11/febrero/10
Lucía nació con el muro frente a sí, dentro de sí,
fundidos el uno con el otro, como si el muro hubiera sido construido en el
momento en que Lucía nació, o quién sabe, tal vez fuera a la inversa.
Un día, el muro vino, nadie sabe de dónde. Un episodio
borrado de la memoria colectiva. Una brumosa mañana ya estaba ahí, al final del
pequeño y tenue jardín, justo de frente a la puerta trasera de la casa. Para
todos fue como si siempre hubiera estado ahí, nadie lo edificó; viejo y triste,
llegó a instalarse a un lugar que desde siempre le había pertenecido.
De niña, Lucía fue una pequeña figura opaca que se
movía sigilosa entre las sombras del interior de la casa, sin más luz ni vida,
que la que adquirían sus ojos cuando salía por la puerta trasera de la casa y
cruzaba el boscoso jardín, entonces, con el muro frente a ella, sus pupilas
tornábanse líquidas y el muro gris, húmedo, casi etéreo, parecía diluirse en
esa mirada de agua. Era sólo entonces, que Lucía irrumpía por fin en la
realidad, como si naciera cada vez que entraba al jardín.
Cada mañana durante dieciséis años, ella volvía a
nacer, emergía de las sombras y atravesaba el inmenso, pequeño jardín hasta
llegar al muro, colocábase frente al muro y, extendiendo sus manos sobre el
muro, le susurraba palabras que ni aun los ángeles comprendían; pero esa
mañana, la Lucía de los dieciséis años se percató de algo en el muro que antes
no estaba.
Corroído por los susurros constantes, el muro habíase
desvanecido un poco, lo suficiente como para que un sonido más preciso pudiera
atravesarlo. El hueco en el muro fue todo un hallazgo para Lucía, quien,
preguntándole al muro el significado de tal hecho, escuchó una voz al otro
lado.
-Durante mucho tiempo he venido aquí y nunca antes
había escuchado un sonido más dulce o mejor articulado –ni el canto de las
aves, ni el murmullo del riachuelo– que ahora. Quién eres.
-Una sombra. Igual tiempo he susurrado desde este lado
del muro y nunca voz semejante a la tuya –atronadora y clara, como un relámpago
en el desierto– me había contestado. Quién eres tú.
-Soy el ángel que guarda los lugares que la mente
humana ha olvidado.
El muro había cedido a los susurros de una sombra y de
un ángel, quienes desolados, buscaban la sola equiparable compañía del muro,
que ahora permitía que se conocieran –reconocieran, tal vez.
No se sabe cuánto tiempo pasó desde el hallazgo en el
muro. Cada mañana desde entonces, ellos conversaban a través del muro, siempre
sin verse. El muro los separaba y también los unía.

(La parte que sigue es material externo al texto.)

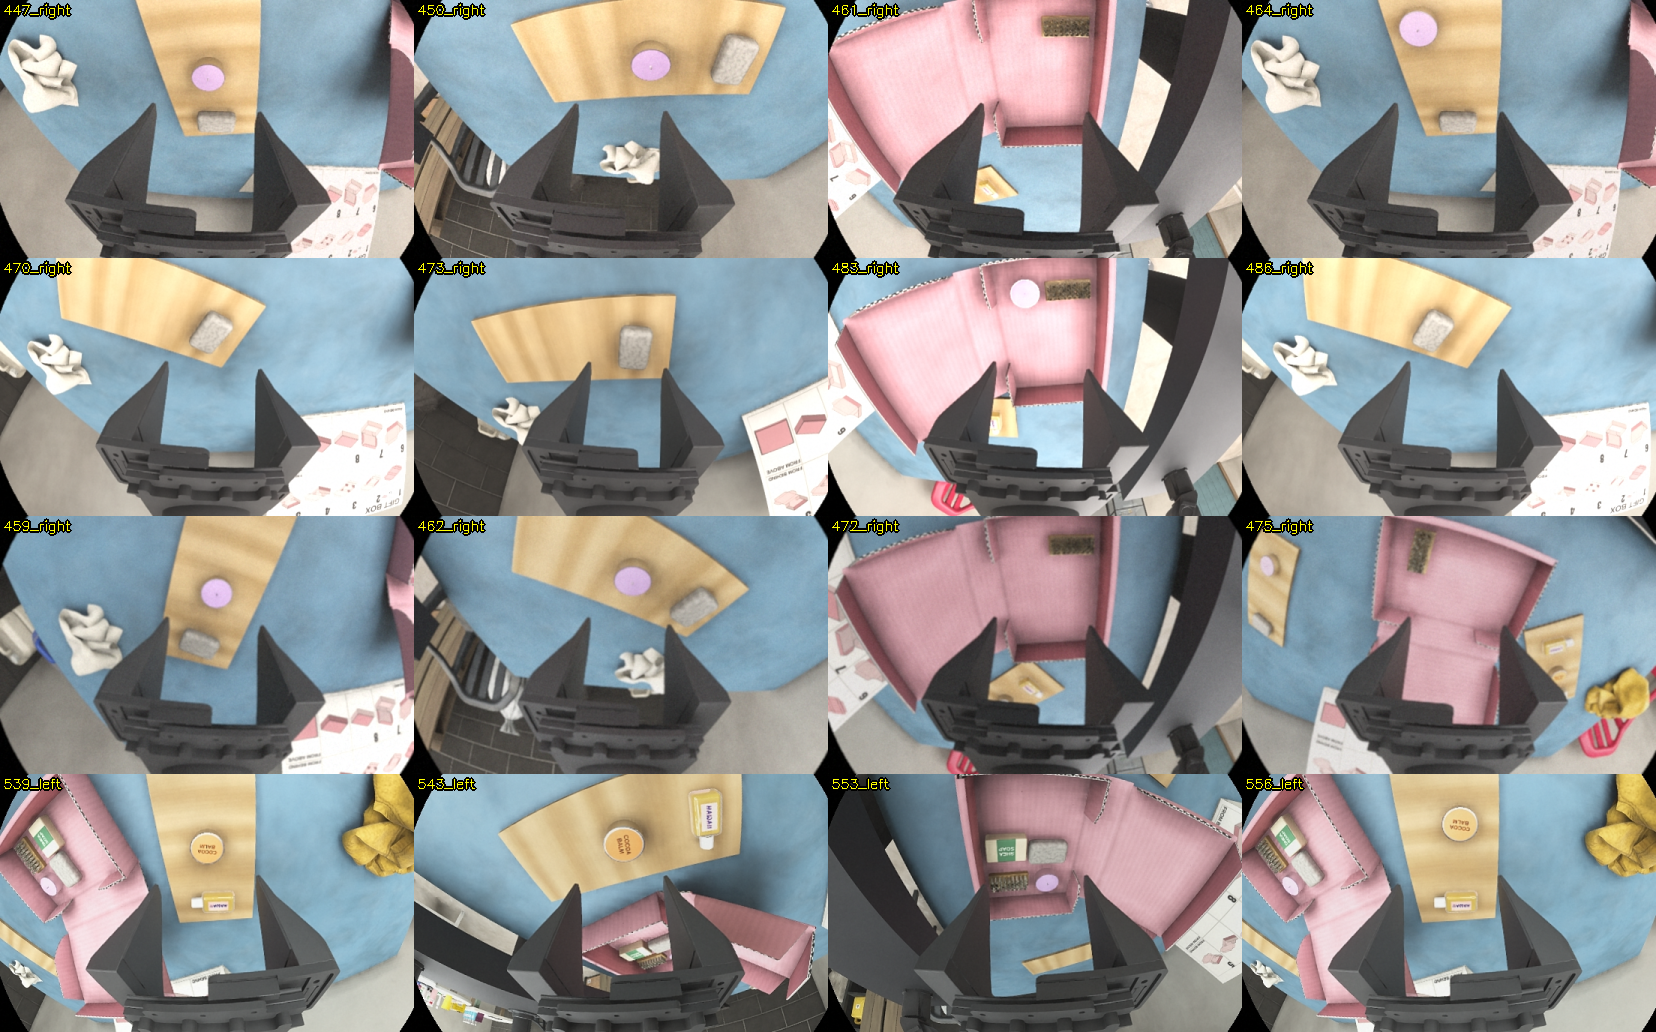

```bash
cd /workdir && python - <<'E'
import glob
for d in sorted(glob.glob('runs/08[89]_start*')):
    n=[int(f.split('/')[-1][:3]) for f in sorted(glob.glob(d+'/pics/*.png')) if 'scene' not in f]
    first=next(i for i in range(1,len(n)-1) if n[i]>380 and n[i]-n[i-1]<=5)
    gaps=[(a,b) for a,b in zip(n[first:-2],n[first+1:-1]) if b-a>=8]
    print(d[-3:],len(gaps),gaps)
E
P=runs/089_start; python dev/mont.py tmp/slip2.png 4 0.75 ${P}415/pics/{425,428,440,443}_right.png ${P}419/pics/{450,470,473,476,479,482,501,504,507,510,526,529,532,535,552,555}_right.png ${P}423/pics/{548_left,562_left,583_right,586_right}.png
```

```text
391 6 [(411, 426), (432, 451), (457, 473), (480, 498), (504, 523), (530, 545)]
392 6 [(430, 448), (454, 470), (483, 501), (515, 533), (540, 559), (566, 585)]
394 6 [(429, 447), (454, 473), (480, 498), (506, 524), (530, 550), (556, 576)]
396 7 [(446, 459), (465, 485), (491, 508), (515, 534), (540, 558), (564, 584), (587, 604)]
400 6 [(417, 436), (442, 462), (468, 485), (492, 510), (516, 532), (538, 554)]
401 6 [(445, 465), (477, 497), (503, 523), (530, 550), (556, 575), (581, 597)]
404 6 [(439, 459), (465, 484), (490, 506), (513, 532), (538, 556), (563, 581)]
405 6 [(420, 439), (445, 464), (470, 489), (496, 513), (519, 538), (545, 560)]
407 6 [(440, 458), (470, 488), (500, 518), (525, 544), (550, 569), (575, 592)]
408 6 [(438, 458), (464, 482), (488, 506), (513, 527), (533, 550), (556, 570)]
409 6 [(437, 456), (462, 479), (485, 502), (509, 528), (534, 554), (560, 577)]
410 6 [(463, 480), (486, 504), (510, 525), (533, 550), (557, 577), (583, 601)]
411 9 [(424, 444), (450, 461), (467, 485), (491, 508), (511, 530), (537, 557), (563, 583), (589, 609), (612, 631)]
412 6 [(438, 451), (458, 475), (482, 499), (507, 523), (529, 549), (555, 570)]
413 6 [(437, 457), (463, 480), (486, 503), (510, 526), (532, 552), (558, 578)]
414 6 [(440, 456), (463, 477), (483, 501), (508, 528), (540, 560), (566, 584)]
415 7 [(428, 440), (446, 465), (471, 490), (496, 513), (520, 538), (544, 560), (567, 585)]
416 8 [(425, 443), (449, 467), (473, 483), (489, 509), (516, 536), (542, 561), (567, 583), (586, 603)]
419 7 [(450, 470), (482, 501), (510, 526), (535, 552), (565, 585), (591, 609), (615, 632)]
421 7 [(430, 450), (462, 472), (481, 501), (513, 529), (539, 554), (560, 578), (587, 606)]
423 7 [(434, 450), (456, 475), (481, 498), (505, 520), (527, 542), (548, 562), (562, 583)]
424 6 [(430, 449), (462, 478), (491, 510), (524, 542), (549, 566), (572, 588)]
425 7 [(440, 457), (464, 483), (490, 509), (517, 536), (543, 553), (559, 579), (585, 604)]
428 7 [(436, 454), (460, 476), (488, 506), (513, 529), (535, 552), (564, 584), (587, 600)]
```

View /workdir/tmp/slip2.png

Un día, mientras hablaban, el muro se desvaneció y
sólo en ese momento pudieron los amantes verse a la cara. Ella era una sombra.
Él, un ángel. Horrorizados, ambos retrocedieron hasta abandonar aquellos
jardines metafísicos y apenas parados cada cual en la puerta de sus respectivas casas, volvieron a ser lo
que antes eran, ella, una triste, sombría mujer, él, un ominoso ermitaño.
Instalados cada quien en su espacio y su tiempo, no fueron nunca más aquella
sombra y aquel ángel fundidos en amor por el muro, que los sacaba de la
realidad para instalarlos fuera del tiempo.